(Reuters) - Google’s parent Alphabet Inc (GOOGL.O) missed Wall Street targets for first-quarter profit and revenue on Thursday as it spent more money to build traffic for its mobile advertising services.
The results, which were also hit by the strong dollar, drove shares of the Web search company down 6 percent in late trading Thursday.
Alphabet’s consolidated revenue rose to $20.26 billion from $17.26 billion, slightly below the $20.37 billion analyst consensus, according to Thomson Reuters I/B/E/S. Non-GAAP earnings per share of $7.50, excluding one-time items, missed analysts’ expectations of $7.97.
Chief Financial Officer Ruth Porat said on a conference call with investors that payments to other web sites, known as traffic acquisition costs (TAC), totaled $3.8 billion and accounted for 21 percent of advertising revenues. The percentage of ad revenues spent on TAC grew 13 percent year-over-year.
That reflects the ongoing shift to mobile advertising and the growing importance of programmatic advertising, in which ads are bought, sold and displayed by automated systems.
Investors should get used to seeing increased TAC as “the cost of doing business,” said Sameet Sinha, B. Riley & Co. analyst.
“If you’re getting mobile searches from Apple devices you have to pay Apple for traffic so that revenue can happen,” Sinha said. “The same thing on the programmatic side, when you end up representing more people and selling their ad space or buying their ad space, you have to pay somebody else.”
Porat said spending on traffic acquisition is expected to keep rising as the shift to mobile continues - pressuring the company’s traditionally robust margins on its advertising business.
“I think investors expecting stable margins are probably being overly optimistic. But that said you can have diminishing margins and still have a great business and an incredibly lucrative one,” said Pivotal Research Group analyst Brian Wieser.
Google’s advertising revenue increased 16.2 percent to $18.02 billion, while the number of ads, or paid clicks, rose 29 percent, the company said.
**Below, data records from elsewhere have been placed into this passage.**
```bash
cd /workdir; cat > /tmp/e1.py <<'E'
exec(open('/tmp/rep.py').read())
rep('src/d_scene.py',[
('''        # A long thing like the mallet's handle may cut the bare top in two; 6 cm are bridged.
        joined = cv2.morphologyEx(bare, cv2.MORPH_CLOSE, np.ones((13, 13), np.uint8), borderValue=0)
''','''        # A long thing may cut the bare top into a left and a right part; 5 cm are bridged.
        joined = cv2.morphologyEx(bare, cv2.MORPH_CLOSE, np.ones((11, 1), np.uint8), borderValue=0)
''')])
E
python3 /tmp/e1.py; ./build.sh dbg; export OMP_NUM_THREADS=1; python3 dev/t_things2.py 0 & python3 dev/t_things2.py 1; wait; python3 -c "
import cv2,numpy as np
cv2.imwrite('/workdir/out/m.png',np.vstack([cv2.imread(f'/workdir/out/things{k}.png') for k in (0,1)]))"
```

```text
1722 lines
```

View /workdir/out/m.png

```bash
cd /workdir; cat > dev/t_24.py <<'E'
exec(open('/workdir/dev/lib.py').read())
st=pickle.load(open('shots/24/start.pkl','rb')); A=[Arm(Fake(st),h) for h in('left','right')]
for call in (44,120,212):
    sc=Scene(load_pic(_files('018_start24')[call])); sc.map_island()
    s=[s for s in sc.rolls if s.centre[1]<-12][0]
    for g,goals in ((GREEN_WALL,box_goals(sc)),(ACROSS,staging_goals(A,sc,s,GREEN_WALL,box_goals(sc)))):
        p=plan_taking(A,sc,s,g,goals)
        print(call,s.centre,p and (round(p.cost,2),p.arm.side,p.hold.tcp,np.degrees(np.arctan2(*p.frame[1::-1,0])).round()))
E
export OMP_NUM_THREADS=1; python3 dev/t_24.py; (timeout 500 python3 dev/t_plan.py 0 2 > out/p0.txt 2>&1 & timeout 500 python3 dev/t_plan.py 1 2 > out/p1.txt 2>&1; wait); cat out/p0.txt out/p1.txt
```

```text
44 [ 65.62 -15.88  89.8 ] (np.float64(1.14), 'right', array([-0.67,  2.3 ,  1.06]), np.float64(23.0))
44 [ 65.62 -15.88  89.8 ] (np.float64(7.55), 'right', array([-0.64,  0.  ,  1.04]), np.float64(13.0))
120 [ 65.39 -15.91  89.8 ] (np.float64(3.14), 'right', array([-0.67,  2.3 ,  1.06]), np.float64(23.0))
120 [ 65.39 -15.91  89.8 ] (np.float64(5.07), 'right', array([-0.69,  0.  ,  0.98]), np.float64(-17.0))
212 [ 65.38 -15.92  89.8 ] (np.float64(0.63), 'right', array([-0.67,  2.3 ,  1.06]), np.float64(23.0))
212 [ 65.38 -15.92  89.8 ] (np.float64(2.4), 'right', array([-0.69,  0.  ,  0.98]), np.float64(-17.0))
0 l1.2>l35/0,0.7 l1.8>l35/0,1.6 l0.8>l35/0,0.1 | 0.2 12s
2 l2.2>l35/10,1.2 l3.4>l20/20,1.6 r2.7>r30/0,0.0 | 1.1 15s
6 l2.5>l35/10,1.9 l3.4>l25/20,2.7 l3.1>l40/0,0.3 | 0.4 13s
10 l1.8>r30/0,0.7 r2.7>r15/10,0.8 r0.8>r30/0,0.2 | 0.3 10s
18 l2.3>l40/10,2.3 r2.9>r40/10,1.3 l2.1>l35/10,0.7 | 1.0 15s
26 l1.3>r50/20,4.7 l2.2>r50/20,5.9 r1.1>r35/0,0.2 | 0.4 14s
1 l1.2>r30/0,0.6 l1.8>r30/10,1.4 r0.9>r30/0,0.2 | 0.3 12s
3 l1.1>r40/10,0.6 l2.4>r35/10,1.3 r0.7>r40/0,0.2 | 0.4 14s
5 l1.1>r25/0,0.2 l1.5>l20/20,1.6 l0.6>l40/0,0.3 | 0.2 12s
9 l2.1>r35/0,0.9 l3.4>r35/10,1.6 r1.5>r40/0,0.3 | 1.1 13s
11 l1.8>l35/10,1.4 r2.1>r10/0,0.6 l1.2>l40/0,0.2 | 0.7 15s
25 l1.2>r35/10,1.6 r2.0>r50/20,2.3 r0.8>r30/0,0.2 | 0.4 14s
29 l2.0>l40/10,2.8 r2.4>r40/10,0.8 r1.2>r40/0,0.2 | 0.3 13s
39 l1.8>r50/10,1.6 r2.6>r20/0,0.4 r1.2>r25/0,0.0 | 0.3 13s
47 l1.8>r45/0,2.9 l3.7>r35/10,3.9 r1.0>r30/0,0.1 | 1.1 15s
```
Losses increased at the company’s Other Bets business, which includes its broadband business Google Fiber, home automation products Nest, self-driving cars and X - the research division that works on “moon shot” ventures.
The loss widened to $802 million, up from $633 million a year earlier. Revenue rose to $166 million from $80 million.
Compared to Google’s overall business, Wieser said losses in other bets were “too small to matter” at the moment.
“If you’re an optimist you can look to [other bets] and say it can eventually support long term growth.”
Porat said foreign exchange rates factored heavily into the results, shaving $762 million from its revenue for the quarter or $593 million after the effects of a currency hedging program.
“Our total revenue grew 23 percent year-over-year and declined 4 percent sequentially, reflecting holiday seasonality,” she said on the conference call.
Martin Pyykkonen, an analyst at Rosenblatt Securities, said the effect of foreign currency was worse for Alphabet than expected.
“If there had been a little better foreign currency translation, it would have been better than the Street consensus,” he said.
Alphabet’s total net income rose to $4.21 billion, or $6.02 per Class A and B share and Class C capital stock, from $3.52 billion, or $5.10 per share.
The company’s shares fell to $732.94 in after hours trade from a close of $780.